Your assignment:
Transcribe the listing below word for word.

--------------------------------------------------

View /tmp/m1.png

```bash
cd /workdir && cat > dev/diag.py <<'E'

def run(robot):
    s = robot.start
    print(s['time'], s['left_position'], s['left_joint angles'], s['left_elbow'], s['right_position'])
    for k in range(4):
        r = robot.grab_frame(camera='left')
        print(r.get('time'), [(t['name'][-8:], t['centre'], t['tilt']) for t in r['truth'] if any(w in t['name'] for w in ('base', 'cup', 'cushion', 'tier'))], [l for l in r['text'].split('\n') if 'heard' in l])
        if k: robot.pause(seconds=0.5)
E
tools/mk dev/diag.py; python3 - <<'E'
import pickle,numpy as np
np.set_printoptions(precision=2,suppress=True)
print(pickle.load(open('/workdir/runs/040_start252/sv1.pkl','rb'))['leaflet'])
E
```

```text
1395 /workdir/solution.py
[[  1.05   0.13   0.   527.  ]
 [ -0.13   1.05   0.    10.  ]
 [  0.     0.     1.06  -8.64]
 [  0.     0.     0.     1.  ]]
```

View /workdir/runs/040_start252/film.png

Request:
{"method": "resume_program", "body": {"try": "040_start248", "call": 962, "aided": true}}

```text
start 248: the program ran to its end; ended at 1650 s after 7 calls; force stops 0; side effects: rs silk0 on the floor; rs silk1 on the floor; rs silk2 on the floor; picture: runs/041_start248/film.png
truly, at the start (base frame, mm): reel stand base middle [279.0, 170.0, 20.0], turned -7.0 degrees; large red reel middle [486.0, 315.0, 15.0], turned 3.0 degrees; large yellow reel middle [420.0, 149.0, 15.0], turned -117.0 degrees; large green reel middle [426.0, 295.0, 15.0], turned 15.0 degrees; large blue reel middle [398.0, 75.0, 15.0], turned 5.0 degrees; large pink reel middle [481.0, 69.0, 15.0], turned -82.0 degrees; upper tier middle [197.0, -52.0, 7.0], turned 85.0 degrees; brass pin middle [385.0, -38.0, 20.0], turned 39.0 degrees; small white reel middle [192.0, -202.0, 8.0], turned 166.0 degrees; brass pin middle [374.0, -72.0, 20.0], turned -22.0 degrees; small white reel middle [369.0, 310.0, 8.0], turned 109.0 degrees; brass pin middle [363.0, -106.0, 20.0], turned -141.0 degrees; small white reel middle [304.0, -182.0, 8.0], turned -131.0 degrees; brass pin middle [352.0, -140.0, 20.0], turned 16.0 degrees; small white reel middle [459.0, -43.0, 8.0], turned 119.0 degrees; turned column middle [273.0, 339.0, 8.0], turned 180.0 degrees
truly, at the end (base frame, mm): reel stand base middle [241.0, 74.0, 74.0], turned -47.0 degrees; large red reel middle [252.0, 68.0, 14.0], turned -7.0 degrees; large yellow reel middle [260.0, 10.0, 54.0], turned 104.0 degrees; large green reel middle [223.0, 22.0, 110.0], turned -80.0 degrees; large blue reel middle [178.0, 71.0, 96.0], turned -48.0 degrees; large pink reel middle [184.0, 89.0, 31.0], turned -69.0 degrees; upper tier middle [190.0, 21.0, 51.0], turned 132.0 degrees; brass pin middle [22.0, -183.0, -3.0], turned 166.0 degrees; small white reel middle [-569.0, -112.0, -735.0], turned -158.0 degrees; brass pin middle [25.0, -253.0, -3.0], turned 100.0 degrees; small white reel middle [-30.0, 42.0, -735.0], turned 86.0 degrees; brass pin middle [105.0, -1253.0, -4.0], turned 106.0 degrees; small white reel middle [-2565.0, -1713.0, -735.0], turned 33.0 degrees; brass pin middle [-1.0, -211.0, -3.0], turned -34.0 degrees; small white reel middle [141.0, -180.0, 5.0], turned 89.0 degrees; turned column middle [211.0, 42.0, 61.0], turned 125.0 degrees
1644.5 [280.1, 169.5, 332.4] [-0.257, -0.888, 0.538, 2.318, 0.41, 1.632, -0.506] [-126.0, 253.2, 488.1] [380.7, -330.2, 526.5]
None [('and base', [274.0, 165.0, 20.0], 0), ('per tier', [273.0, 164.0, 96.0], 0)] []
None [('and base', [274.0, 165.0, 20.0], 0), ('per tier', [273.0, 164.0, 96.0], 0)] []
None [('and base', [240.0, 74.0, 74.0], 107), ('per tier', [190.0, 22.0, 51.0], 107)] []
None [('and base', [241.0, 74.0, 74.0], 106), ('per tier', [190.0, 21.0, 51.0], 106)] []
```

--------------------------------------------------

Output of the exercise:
View /tmp/m1.png

```bash
cd /workdir && cat > dev/diag.py <<'E'

def run(robot):
    s = robot.start
    print(s['time'], s['left_position'], s['left_joint angles'], s['left_elbow'], s['right_position'])
    for k in range(4):
        r = robot.grab_frame(camera='left')
        print(r.get('time'), [(t['name'][-8:], t['centre'], t['tilt']) for t in r['truth'] if any(w in t['name'] for w in ('base', 'cup', 'cushion', 'tier'))], [l for l in r['text'].split('\n') if 'heard' in l])
        if k: robot.pause(seconds=0.5)
E
tools/mk dev/diag.py; python3 - <<'E'
import pickle,numpy as np
np.set_printoptions(precision=2,suppress=True)
print(pickle.load(open('/workdir/runs/040_start252/sv1.pkl','rb'))['leaflet'])
E
```

```text
1395 /workdir/solution.py
[[  1.05   0.13   0.   527.  ]
 [ -0.13   1.05   0.    10.  ]
 [  0.     0.     1.06  -8.64]
 [  0.     0.     0.     1.  ]]
```

View /workdir/runs/040_start252/film.png

Request:
{"method": "resume_program", "body": {"try": "040_start248", "call": 962, "aided": true}}

```text
start 248: the program ran to its end; ended at 1650 s after 7 calls; force stops 0; side effects: rs silk0 on the floor; rs silk1 on the floor; rs silk2 on the floor; picture: runs/041_start248/film.png
truly, at the start (base frame, mm): reel stand base middle [279.0, 170.0, 20.0], turned -7.0 degrees; large red reel middle [486.0, 315.0, 15.0], turned 3.0 degrees; large yellow reel middle [420.0, 149.0, 15.0], turned -117.0 degrees; large green reel middle [426.0, 295.0, 15.0], turned 15.0 degrees; large blue reel middle [398.0, 75.0, 15.0], turned 5.0 degrees; large pink reel middle [481.0, 69.0, 15.0], turned -82.0 degrees; upper tier middle [197.0, -52.0, 7.0], turned 85.0 degrees; brass pin middle [385.0, -38.0, 20.0], turned 39.0 degrees; small white reel middle [192.0, -202.0, 8.0], turned 166.0 degrees; brass pin middle [374.0, -72.0, 20.0], turned -22.0 degrees; small white reel middle [369.0, 310.0, 8.0], turned 109.0 degrees; brass pin middle [363.0, -106.0, 20.0], turned -141.0 degrees; small white reel middle [304.0, -182.0, 8.0], turned -131.0 degrees; brass pin middle [352.0, -140.0, 20.0], turned 16.0 degrees; small white reel middle [459.0, -43.0, 8.0], turned 119.0 degrees; turned column middle [273.0, 339.0, 8.0], turned 180.0 degrees
truly, at the end (base frame, mm): reel stand base middle [241.0, 74.0, 74.0], turned -47.0 degrees; large red reel middle [252.0, 68.0, 14.0], turned -7.0 degrees; large yellow reel middle [260.0, 10.0, 54.0], turned 104.0 degrees; large green reel middle [223.0, 22.0, 110.0], turned -80.0 degrees; large blue reel middle [178.0, 71.0, 96.0], turned -48.0 degrees; large pink reel middle [184.0, 89.0, 31.0], turned -69.0 degrees; upper tier middle [190.0, 21.0, 51.0], turned 132.0 degrees; brass pin middle [22.0, -183.0, -3.0], turned 166.0 degrees; small white reel middle [-569.0, -112.0, -735.0], turned -158.0 degrees; brass pin middle [25.0, -253.0, -3.0], turned 100.0 degrees; small white reel middle [-30.0, 42.0, -735.0], turned 86.0 degrees; brass pin middle [105.0, -1253.0, -4.0], turned 106.0 degrees; small white reel middle [-2565.0, -1713.0, -735.0], turned 33.0 degrees; brass pin middle [-1.0, -211.0, -3.0], turned -34.0 degrees; small white reel middle [141.0, -180.0, 5.0], turned 89.0 degrees; turned column middle [211.0, 42.0, 61.0], turned 125.0 degrees
1644.5 [280.1, 169.5, 332.4] [-0.257, -0.888, 0.538, 2.318, 0.41, 1.632, -0.506] [-126.0, 253.2, 488.1] [380.7, -330.2, 526.5]
None [('and base', [274.0, 165.0, 20.0], 0), ('per tier', [273.0, 164.0, 96.0], 0)] []
None [('and base', [274.0, 165.0, 20.0], 0), ('per tier', [273.0, 164.0, 96.0], 0)] []
None [('and base', [240.0, 74.0, 74.0], 107), ('per tier', [190.0, 22.0, 51.0], 107)] []
None [('and base', [241.0, 74.0, 74.0], 106), ('per tier', [190.0, 21.0, 51.0], 106)] []
```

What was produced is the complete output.